Bar-Eli served as psychologist for basketball teams such as Maccabi Tel Aviv, and for Israel's National Teams in basketball and water-polo, and premier league soccer teams. in 2018-2022, he has been the head psychologist the Israel Basketball Association; in 2019-2022, he also was the head of performance psychology education and development in the Israel Football (Soccer) Association.

== Research ==
Bar-Eli first published mainly on the subject of his doctoral dissertation, the diagnosis of psychological performance crises in sports competitions. In the early 1990s, Bar-Eli turned to study goal-setting as a means of improving performance, a subject that was developing rapidly at that time in sport psychology. During the 1990s, he was among those researching and developing the "Wingate five-step approach to mental preparation," based in part on the principle of biofeedback.

Following his 1995 appointment at the newly established Business Administration Department of the Ben-Gurion University, he began to deal more intensively with psychological issues relevant to the area of management, such as judgment and decision making, risk taking and behavioral economics. In his works he handled these issues in various contexts, among them sports, physical education, adapted physical activity, consumer behavior, the military and the police. He also focused on questions pertaining to the rationality (or the lack thereof) in decision-making processes, paradoxical behavior, creativity and innovation, and dealt with them from psychological, psycho-philosophical and economic viewpoints.

== Other professional activity ==

1989-1997 President of the Israel Society for Sport Psychology and Sociology.

1989 Founding member of the Asian-South Pacific Association of Sport Psychology (ASPASP), in which he served as Senior Vice President until 2011.

1991-2001 Israel’s representative in the European Federation of Sport Psychology (FEPSAC), including 4 years as managing council member and chair of the federation's scientific committee

2012/13 – Mercator Professor, Eberhard-Karls-University, Tuebingen, Germany

2014-2017 – Distinguished Invited Professor, Ruprecht-Karls University, Heidelberg, Germany

== Books and publications ==
English: Bar-Eli has published about 220 peer-reviewed articles in scientific journals mainly in the fields of sport psychology and management, but also in other fields of the behavioral sciences and their application in management.

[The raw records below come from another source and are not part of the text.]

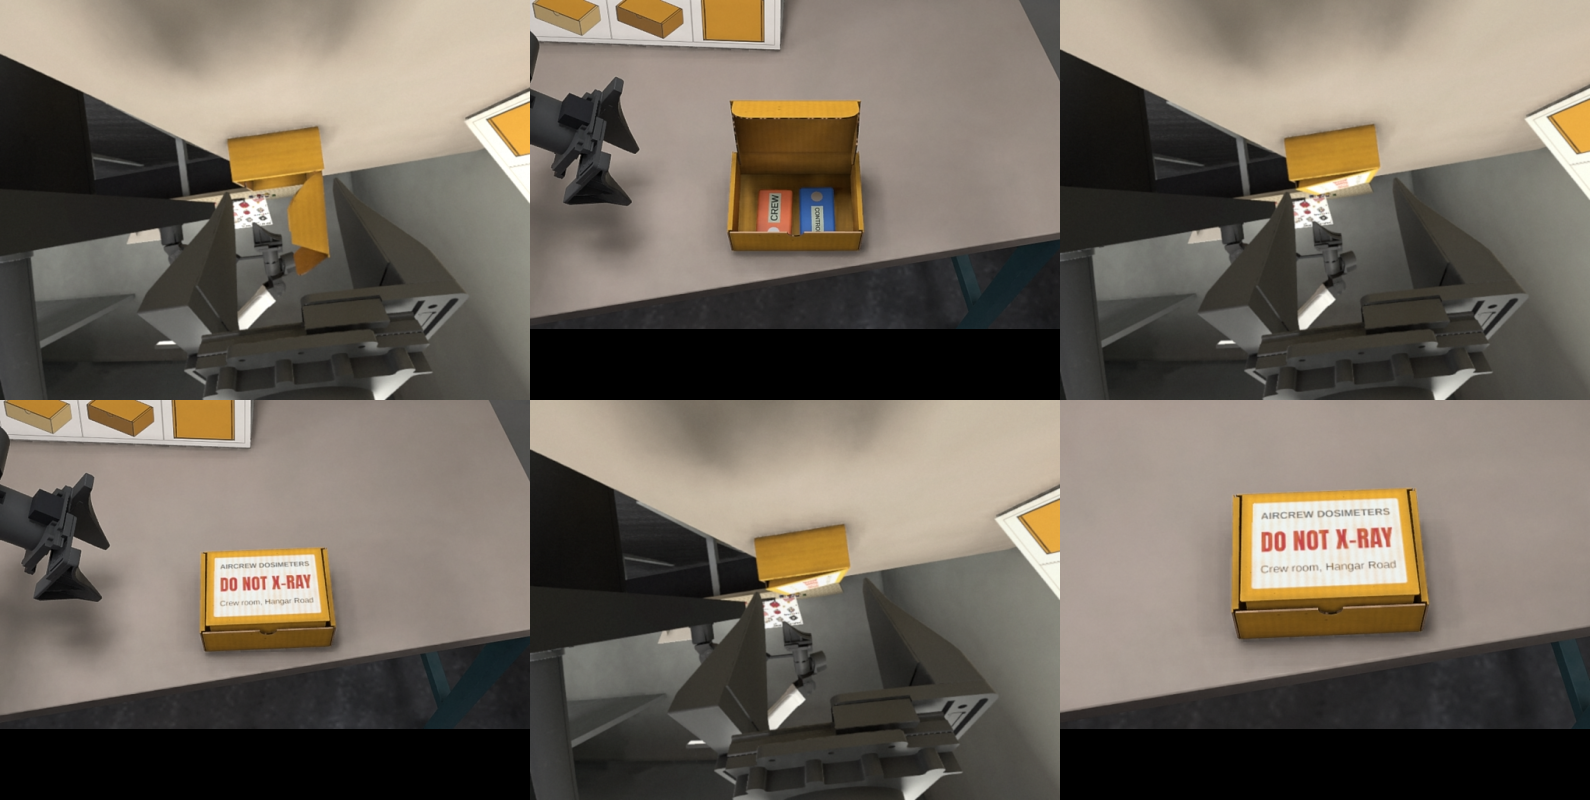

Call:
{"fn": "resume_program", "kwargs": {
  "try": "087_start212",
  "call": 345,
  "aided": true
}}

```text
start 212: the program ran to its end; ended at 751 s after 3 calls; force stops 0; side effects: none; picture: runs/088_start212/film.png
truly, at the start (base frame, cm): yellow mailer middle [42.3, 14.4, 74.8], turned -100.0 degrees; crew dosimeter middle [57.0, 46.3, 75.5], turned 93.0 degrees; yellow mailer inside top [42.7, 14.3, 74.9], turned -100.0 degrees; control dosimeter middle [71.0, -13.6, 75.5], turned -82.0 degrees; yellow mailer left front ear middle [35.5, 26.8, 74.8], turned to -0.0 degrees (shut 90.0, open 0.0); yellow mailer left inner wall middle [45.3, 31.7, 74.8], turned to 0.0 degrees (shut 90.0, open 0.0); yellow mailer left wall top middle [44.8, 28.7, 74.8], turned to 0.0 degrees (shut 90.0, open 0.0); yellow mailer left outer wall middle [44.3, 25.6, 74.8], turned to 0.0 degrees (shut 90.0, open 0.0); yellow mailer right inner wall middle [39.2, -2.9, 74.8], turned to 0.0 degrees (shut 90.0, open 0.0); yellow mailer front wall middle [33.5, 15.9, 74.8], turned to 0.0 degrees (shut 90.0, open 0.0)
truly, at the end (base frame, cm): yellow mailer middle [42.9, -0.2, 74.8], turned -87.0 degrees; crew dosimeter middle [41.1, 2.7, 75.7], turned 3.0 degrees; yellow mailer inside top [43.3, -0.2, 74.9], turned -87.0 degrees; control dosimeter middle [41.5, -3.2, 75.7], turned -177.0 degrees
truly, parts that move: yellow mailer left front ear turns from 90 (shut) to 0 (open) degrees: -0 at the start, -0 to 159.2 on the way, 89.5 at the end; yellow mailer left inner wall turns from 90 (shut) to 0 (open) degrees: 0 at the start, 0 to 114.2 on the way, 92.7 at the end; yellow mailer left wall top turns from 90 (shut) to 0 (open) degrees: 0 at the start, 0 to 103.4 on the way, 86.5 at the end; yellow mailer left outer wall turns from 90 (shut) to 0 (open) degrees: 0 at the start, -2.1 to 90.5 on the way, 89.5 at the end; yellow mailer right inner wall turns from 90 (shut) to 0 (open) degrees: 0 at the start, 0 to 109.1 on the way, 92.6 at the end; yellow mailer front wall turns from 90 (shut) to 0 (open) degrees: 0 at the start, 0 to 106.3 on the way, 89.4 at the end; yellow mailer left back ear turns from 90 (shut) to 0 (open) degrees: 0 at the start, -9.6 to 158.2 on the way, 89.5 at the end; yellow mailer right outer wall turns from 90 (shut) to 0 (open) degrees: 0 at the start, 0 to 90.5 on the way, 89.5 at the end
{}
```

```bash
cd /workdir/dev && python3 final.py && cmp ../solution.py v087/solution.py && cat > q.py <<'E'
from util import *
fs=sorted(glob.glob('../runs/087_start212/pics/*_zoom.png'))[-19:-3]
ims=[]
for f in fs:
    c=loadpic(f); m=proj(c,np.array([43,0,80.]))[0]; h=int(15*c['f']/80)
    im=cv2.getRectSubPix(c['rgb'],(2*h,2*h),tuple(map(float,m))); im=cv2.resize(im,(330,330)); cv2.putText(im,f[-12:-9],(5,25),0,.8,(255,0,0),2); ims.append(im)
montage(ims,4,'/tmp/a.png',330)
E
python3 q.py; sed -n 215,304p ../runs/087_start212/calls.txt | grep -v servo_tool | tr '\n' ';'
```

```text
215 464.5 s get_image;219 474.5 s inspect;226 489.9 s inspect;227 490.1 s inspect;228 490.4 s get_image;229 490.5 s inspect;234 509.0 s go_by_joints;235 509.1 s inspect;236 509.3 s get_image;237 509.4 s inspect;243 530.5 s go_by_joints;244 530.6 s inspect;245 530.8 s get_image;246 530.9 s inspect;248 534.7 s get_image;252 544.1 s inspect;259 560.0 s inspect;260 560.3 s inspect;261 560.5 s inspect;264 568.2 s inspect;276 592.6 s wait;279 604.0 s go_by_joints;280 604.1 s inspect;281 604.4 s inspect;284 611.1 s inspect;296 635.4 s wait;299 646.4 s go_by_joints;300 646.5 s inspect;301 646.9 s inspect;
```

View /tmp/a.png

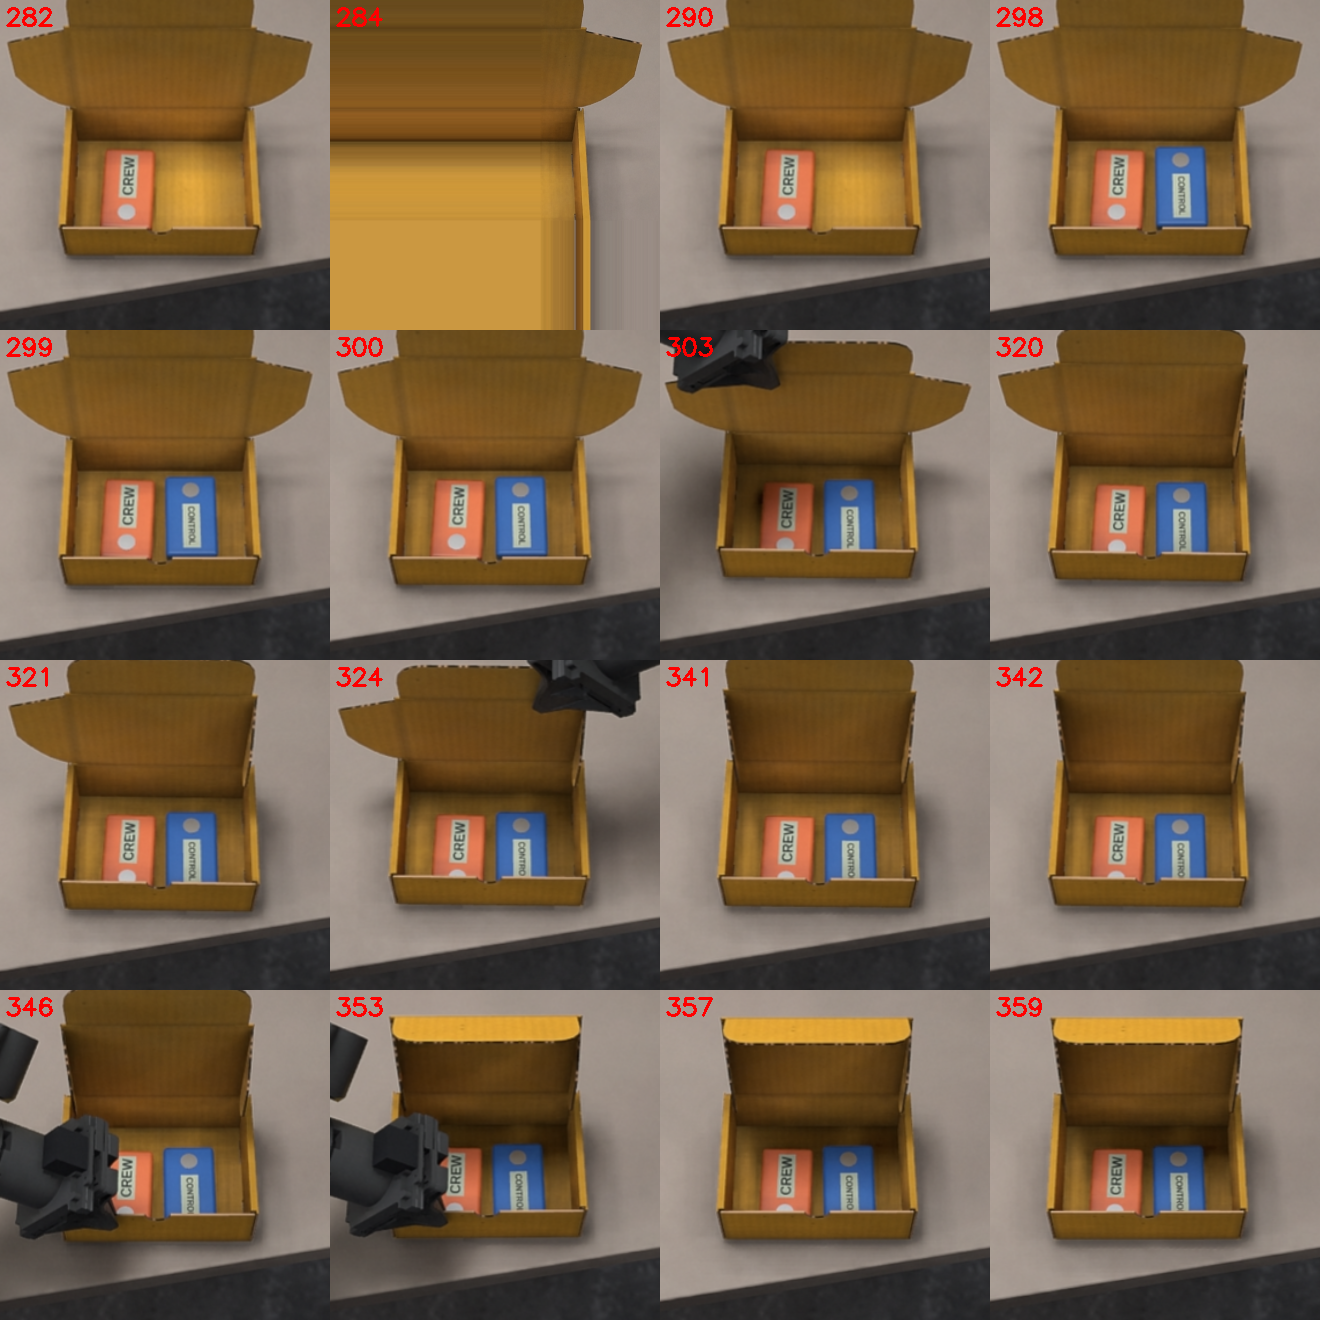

He wrote (with co-authors) two books: The first, on judgment, decision making and success in sport, was published in 2011 by Wiley, and the second, on the application of the theory of complex systems in sport, was published in 2013 by Routledge. He also was the sole author for a science-based trade book entitled “BOOST!”, which deals with applications of sport psychology in management and work. It was published by Oxford University Press in 2018 and has been translated into several languages. He participated in co-authoring of two textbooks in hebrew, "The Psychology of Sport and Physical Activity (Parts 1 & 2), and "Statistics for Physical Education and Sport" - both of them unique in their field in Israel.